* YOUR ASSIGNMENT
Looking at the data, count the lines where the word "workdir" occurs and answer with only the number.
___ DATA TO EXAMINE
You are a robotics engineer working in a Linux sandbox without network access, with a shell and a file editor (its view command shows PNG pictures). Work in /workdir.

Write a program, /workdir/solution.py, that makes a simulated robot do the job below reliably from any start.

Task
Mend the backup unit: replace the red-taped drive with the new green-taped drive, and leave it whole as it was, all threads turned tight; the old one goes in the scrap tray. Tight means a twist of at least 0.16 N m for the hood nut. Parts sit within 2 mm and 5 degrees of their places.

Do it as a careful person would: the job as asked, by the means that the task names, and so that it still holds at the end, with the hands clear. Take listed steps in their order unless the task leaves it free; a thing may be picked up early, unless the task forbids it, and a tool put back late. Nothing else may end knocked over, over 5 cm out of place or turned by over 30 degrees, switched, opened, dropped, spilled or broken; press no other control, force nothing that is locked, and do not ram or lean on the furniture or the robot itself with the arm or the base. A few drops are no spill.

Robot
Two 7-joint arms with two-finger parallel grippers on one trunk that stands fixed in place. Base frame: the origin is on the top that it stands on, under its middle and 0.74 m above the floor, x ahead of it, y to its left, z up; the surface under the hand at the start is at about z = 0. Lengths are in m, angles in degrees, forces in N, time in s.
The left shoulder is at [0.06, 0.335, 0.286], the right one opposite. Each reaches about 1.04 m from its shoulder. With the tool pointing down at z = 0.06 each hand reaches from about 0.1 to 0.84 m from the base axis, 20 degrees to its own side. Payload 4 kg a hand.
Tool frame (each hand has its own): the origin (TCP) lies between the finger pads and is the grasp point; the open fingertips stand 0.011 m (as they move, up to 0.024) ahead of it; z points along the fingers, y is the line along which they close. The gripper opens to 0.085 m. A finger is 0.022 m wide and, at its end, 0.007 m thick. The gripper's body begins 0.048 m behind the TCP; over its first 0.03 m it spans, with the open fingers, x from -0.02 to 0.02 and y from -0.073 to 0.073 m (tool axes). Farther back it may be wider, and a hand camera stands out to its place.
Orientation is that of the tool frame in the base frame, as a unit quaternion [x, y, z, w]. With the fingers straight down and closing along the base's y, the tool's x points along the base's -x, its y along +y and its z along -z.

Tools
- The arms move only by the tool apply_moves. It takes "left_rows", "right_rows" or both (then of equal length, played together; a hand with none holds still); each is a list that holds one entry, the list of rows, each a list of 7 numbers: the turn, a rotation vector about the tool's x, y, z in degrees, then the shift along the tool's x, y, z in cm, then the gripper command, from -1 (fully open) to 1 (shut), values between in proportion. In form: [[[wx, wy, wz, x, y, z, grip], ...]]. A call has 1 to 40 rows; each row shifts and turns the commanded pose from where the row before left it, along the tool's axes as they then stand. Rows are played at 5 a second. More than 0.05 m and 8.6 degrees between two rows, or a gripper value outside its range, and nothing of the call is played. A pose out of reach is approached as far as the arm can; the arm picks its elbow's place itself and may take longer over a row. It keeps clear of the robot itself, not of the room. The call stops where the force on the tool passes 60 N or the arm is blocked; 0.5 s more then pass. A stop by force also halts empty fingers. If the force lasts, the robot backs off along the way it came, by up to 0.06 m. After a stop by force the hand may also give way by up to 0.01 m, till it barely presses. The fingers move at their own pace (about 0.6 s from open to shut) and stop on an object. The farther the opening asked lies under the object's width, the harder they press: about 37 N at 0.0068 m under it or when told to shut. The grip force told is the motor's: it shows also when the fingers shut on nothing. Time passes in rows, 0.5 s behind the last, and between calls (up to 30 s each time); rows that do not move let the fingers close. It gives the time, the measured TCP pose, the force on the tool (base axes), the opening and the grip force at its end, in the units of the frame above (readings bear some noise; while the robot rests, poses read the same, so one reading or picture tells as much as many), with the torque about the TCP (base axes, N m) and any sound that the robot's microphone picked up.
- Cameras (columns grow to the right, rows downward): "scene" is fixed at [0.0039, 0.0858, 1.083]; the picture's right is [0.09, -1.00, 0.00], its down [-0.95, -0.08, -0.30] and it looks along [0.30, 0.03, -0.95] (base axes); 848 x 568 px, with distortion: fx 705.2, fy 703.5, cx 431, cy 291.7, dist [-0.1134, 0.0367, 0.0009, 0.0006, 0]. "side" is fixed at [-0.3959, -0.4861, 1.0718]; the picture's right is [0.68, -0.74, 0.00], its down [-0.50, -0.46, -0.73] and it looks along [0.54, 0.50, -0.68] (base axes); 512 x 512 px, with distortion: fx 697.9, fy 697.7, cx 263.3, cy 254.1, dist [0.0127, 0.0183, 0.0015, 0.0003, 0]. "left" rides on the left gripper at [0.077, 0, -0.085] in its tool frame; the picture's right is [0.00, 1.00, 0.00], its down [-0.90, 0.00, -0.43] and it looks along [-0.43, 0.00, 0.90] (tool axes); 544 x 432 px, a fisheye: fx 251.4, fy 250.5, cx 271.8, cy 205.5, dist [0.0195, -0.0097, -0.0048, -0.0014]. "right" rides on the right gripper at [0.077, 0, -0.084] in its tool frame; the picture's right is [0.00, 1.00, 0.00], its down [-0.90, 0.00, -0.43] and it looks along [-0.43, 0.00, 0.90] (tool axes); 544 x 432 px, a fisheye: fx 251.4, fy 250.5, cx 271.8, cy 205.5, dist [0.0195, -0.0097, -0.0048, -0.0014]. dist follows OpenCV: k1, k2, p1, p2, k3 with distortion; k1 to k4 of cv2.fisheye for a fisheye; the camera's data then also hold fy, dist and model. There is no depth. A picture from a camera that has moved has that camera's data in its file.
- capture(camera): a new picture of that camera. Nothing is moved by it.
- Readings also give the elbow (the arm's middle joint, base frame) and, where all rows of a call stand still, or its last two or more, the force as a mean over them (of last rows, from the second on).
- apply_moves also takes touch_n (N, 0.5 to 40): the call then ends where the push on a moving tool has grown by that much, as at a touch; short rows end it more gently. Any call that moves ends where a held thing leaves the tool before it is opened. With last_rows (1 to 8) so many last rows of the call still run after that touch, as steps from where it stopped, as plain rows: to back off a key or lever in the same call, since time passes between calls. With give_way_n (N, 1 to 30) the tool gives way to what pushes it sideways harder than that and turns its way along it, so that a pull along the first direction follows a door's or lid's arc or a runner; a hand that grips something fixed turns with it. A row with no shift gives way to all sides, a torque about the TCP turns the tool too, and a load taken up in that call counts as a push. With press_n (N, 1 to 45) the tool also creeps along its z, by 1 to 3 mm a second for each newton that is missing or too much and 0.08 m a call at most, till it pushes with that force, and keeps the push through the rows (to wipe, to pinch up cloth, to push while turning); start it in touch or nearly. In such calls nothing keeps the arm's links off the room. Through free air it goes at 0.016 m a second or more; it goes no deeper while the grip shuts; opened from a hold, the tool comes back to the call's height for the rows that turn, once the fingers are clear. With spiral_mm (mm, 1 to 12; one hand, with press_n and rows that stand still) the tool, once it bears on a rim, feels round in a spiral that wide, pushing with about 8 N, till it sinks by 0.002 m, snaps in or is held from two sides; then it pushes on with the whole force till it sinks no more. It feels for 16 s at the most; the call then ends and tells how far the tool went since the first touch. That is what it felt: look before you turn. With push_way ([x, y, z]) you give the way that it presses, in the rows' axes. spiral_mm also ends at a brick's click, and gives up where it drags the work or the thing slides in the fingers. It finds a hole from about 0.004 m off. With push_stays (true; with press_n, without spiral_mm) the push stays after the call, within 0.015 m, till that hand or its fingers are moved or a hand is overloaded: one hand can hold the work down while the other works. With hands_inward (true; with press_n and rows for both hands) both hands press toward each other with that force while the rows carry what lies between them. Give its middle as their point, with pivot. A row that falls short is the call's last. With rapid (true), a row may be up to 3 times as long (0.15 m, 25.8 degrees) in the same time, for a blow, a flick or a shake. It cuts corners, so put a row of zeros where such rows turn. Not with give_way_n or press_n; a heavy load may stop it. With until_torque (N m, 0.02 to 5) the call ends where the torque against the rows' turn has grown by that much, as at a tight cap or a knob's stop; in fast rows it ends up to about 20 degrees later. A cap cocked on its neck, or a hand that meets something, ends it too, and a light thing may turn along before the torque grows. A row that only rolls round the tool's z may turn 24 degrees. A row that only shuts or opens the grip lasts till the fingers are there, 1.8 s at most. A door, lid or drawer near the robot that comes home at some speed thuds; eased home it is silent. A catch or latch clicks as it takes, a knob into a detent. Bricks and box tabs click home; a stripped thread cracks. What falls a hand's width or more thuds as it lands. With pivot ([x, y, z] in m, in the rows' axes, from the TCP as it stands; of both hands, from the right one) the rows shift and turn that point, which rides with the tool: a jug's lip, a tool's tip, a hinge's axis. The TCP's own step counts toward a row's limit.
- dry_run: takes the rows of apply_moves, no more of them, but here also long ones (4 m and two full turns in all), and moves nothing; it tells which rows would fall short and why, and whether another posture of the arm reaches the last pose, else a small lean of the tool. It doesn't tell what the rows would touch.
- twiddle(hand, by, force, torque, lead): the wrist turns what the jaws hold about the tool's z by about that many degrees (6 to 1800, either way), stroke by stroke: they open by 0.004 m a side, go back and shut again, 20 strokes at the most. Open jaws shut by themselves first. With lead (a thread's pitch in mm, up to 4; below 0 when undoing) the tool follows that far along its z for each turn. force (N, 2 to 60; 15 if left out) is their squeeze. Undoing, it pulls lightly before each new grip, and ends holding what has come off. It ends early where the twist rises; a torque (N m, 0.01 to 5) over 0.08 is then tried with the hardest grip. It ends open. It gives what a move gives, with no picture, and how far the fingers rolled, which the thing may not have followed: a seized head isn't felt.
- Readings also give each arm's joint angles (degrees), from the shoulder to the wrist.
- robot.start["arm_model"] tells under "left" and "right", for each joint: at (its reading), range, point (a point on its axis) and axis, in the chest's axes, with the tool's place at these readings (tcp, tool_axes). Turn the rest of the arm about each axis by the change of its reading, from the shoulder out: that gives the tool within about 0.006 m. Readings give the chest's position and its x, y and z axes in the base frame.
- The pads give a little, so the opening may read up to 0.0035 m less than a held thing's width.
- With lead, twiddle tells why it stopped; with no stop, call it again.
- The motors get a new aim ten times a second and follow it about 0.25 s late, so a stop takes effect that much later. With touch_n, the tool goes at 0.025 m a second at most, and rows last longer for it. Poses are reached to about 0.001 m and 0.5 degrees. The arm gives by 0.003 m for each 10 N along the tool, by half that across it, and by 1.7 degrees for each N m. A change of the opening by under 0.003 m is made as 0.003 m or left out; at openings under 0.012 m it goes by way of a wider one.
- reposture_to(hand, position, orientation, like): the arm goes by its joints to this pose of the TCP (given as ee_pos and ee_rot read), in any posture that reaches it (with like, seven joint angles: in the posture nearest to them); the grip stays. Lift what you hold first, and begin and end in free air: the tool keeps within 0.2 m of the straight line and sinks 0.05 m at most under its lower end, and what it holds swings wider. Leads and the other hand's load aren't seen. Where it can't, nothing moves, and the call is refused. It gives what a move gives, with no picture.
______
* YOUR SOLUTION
2